Wer und was sind in Altötting prominent?

Das goldene Rössl
Die französische Königin Isabeau, eine bayrische Prinzessin, schenkte ihrem Gemahl König Karl IV. beim Neujahrsempfang 1404 die kostbare Goldschmiedearbeit „Maria in der Laube“. Eingearbeitet ist ein Diener, der ein Pferd hält. Dieses Motiv gab der Pretiose den Namen. Das einzigartige Kunstwerk kam nach Altötting in die Kapellenstiftung. Die Wittelsbacher liehen sich aus der Stiftung immer Geld, und das „goldene Rössl“ blieb dort als Pfand.
Feldmarschall Tilly
Er kämpfte im Dreißigjährigen Krieg auf der Seite der katholischen Liga. Da er ein großer Marienverehrer war, wollte er nahe bei der Gottesmutter bestattet sein. Nach antikem Brauch gab es 1632 eine getrennte Bestattung: das Herz ruht in einer Urne in der Gnadenkapelle, der Körper ist in der Gruft in der Stiftskirche beigesetzt. Die Wittelsbacher Kurfürsten und Könige haben die getrennte Bestattung übernommen. Ihre Herzen werden in der Gnadenkapelle aufbewahrt.


      


Kurfürst Maximilian
Durch seine Wallfahrt bei Regierungsantritt vermehrte er den Ruhm Altöttings. Er führte das tägliche Beten des „Angelus“ ein. Auf ihn geht der Zweitvorname Maria zurück. Für Maria, die Patronin Bayerns, ließ er in München die Mariensäule errichten, die zum geographischen Mittelpunkt des damaligen Bayern wurde. Er begründete das Anbringen von Hausmadonnen, und er veranlasste die Herausgabe von Beichtzetteln an Ostern. In Altötting wurde mit dem österreichischen Kaiser gegen die türkische Invasion ein Pakt geschlossen, eine Allianz zwischen den Habsburgern und den Wittelsbachern. 1683 wurden die Türken mit Maria als Schutzheiliger auf den Bannern vor Wien besiegt. Der 12. September wurde Maria mit „Maria Namen“ gewidmet.

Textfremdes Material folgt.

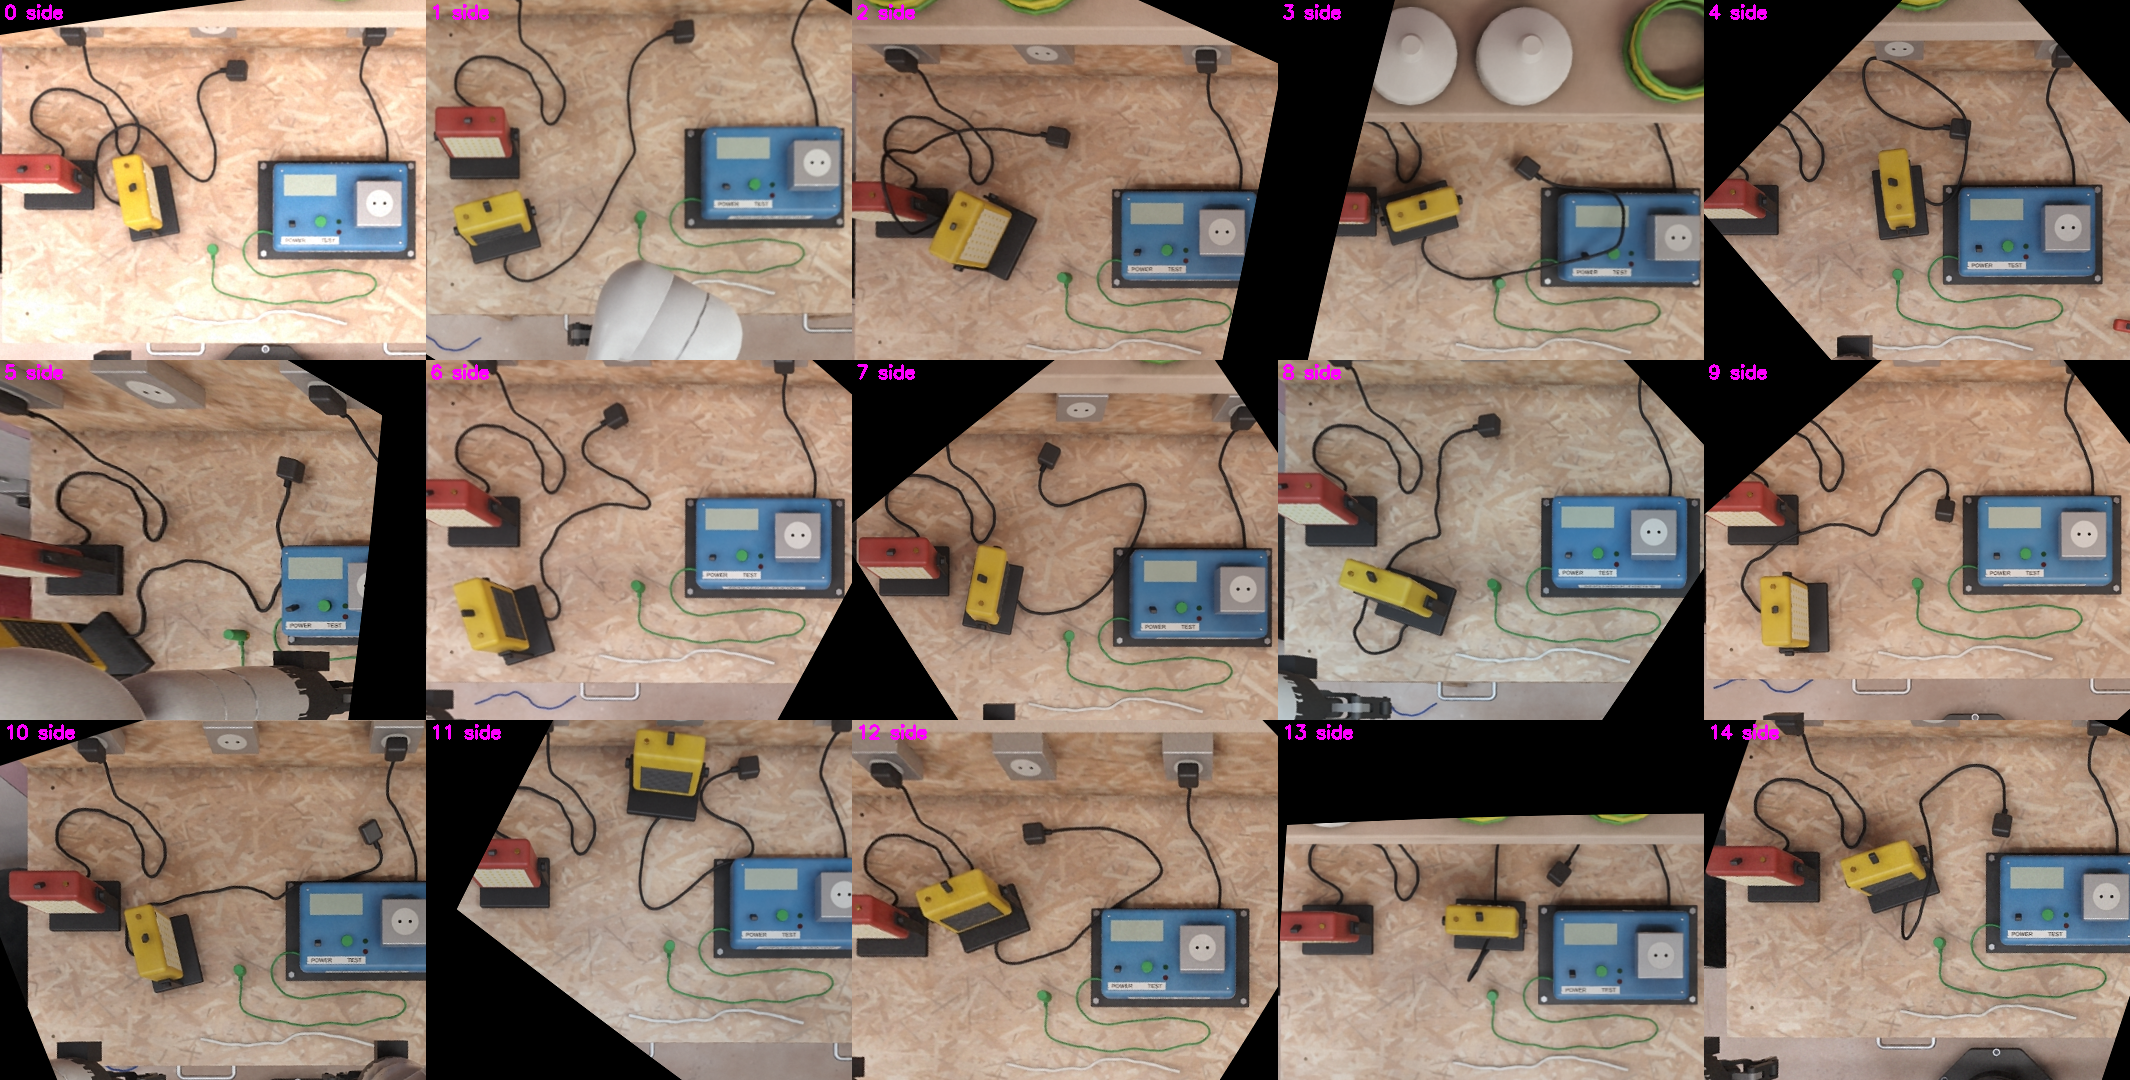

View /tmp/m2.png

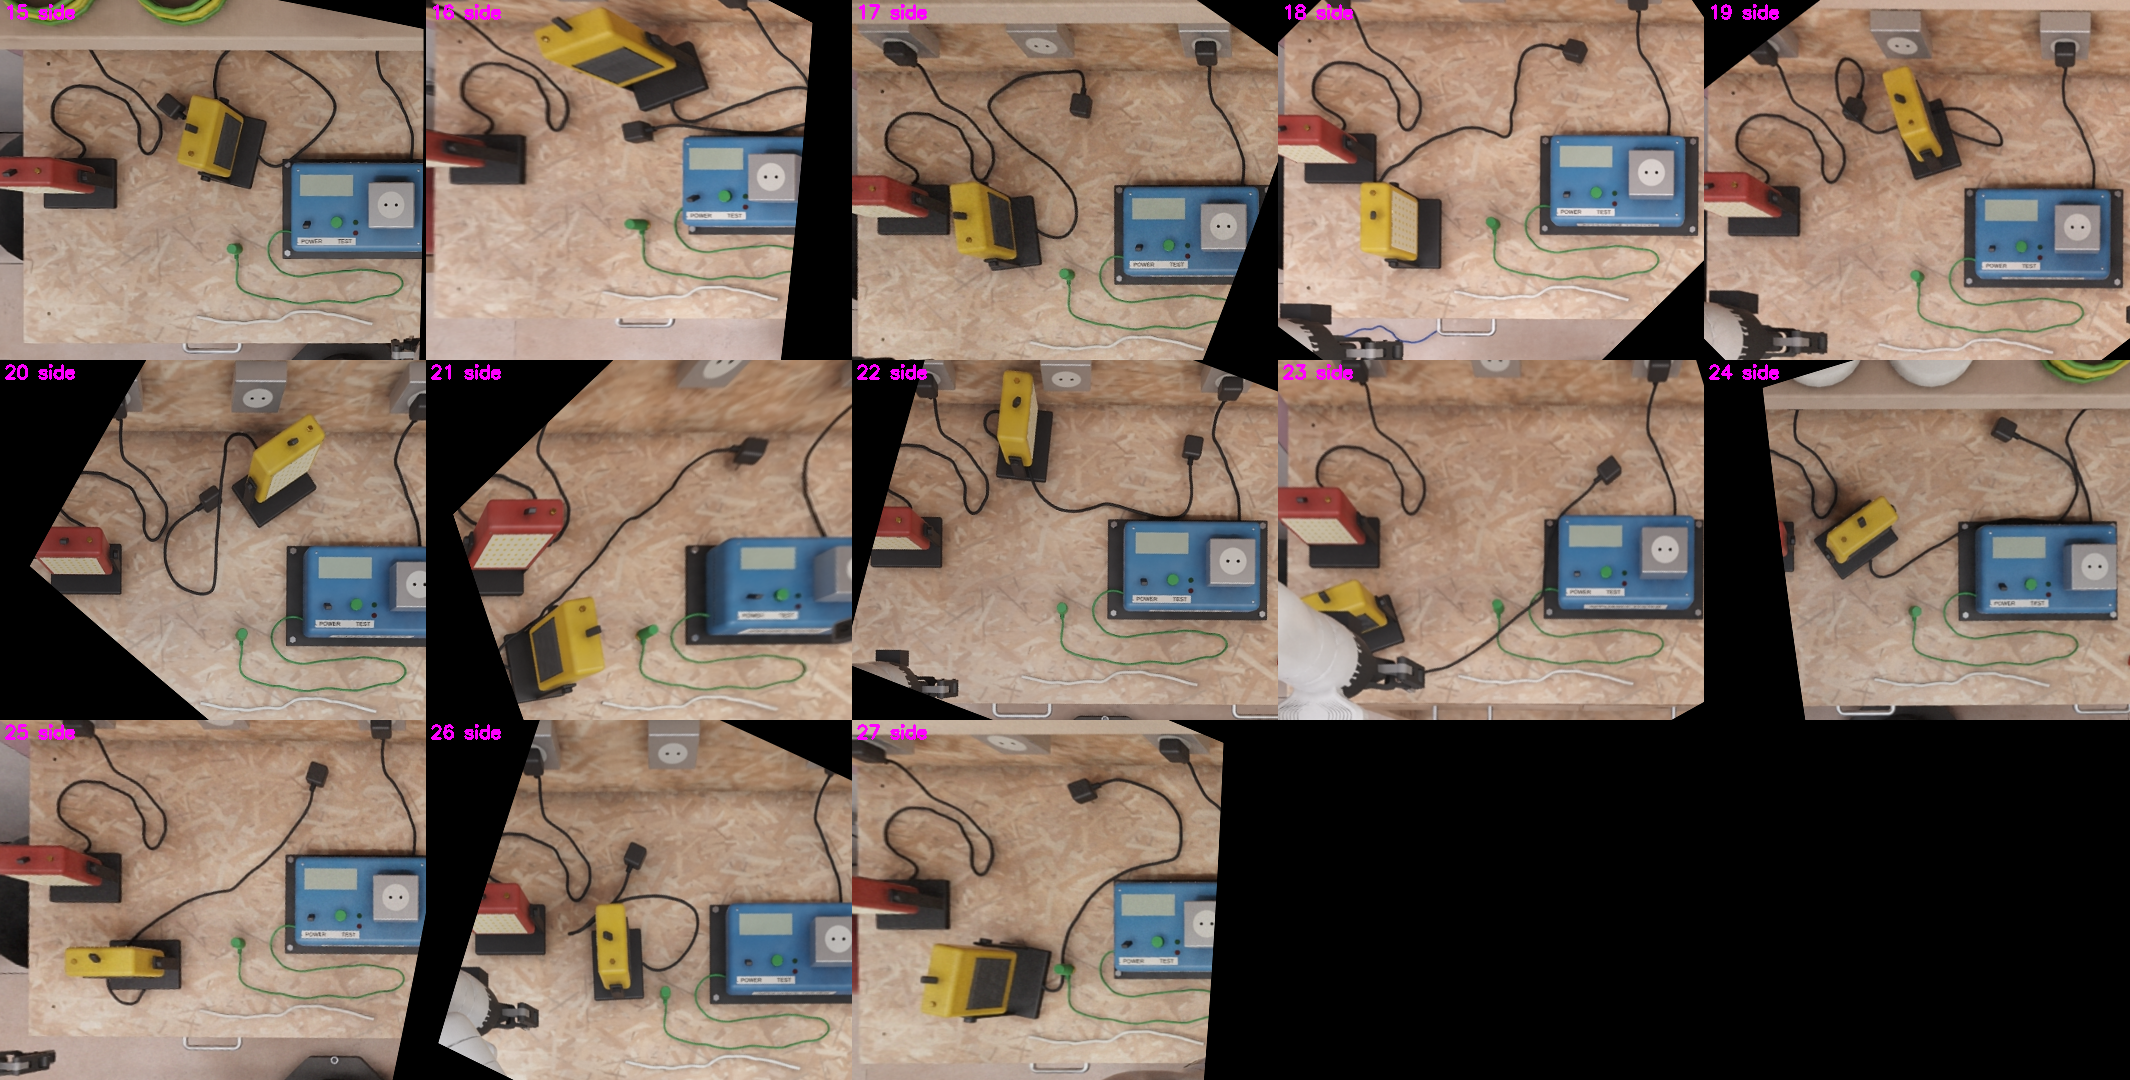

Silberne Jünglingsfigur („Silberprinz“)
Der 12-jährige kranke Thronfolger ist durch Maria gesundet. Die Wittelsbacher stifteten als Dank eine silberne Skulptur mit dem Gewicht des Buben.

Erhard Karl ging in seinem Vortrag noch kurz auf den bekannten Altöttinger Klosterpförtner Bruder Konrad und dessen fast skurrile Heiligsprechung ein.

Besonders berührend war diese Episode, die eine Zuhörerin am Ende der Veranstaltung erzählte: Herr Karl hatte ein Bild mit Prothesen von geheilten Wallfahrern gezeigt. Darunter hatte die Zuhörerin die Prothese ihres Enkels entdeckt. Dieser war als Dreijähriger noch auf dem Boden herumgerobbt, aber nach einer gemeinsamen Wallfahrt zur Muttergottes hatte er gehen können. Der Mythos Altötting war für das Publikum im Pfarrsaal St. Jakob konkret fassbar geworden.